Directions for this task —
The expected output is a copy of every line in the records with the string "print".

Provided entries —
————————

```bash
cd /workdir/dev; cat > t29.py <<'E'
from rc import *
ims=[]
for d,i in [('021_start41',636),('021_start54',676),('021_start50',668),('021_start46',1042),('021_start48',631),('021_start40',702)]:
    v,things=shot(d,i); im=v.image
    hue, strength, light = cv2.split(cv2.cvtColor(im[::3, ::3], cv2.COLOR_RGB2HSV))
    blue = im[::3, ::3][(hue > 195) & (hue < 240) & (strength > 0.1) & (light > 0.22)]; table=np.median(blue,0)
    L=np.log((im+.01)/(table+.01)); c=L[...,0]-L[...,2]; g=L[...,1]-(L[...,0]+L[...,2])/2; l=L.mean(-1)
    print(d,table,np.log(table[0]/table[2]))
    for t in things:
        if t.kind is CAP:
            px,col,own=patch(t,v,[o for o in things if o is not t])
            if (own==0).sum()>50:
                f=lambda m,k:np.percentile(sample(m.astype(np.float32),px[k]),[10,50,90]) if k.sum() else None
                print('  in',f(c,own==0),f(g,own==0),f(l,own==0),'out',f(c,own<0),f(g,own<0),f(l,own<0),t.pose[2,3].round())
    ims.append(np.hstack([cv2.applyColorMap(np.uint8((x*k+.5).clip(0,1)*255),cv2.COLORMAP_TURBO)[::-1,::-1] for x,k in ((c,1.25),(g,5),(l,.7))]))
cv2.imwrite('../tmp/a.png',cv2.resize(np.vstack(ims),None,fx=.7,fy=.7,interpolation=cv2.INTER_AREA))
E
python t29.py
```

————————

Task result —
    print(d,table,np.log(table[0]/table[2]))
                print('  in',f(c,own==0),f(g,own==0),f(l,own==0),'out',f(c,own<0),f(g,own<0),f(l,own<0),t.pose[2,3].round())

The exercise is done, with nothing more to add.